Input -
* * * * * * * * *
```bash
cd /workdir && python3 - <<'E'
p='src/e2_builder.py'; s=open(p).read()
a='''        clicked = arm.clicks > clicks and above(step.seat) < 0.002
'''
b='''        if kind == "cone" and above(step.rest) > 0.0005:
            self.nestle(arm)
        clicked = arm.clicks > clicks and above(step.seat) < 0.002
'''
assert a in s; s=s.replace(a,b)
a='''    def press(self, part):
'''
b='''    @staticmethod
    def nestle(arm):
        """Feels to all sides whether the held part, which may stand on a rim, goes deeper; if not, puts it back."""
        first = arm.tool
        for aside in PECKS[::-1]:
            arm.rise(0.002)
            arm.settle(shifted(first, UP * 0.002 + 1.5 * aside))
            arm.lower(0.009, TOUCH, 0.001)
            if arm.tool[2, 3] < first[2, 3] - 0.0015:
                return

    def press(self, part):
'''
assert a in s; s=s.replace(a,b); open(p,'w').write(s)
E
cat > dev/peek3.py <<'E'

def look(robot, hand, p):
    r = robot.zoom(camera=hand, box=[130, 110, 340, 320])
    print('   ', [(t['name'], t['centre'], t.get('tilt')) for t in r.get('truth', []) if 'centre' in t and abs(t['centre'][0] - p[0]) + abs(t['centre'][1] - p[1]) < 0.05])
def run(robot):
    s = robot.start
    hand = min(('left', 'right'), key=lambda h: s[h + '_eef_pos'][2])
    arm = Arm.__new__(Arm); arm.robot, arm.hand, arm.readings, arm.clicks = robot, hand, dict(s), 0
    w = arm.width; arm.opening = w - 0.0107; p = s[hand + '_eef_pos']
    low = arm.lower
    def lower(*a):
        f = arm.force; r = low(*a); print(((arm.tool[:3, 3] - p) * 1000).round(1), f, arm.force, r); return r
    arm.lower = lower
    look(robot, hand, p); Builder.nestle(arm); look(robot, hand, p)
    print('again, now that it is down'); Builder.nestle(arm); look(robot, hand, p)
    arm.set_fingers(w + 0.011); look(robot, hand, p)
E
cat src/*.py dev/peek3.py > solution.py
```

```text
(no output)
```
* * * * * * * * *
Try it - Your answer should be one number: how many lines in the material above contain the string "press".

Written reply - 2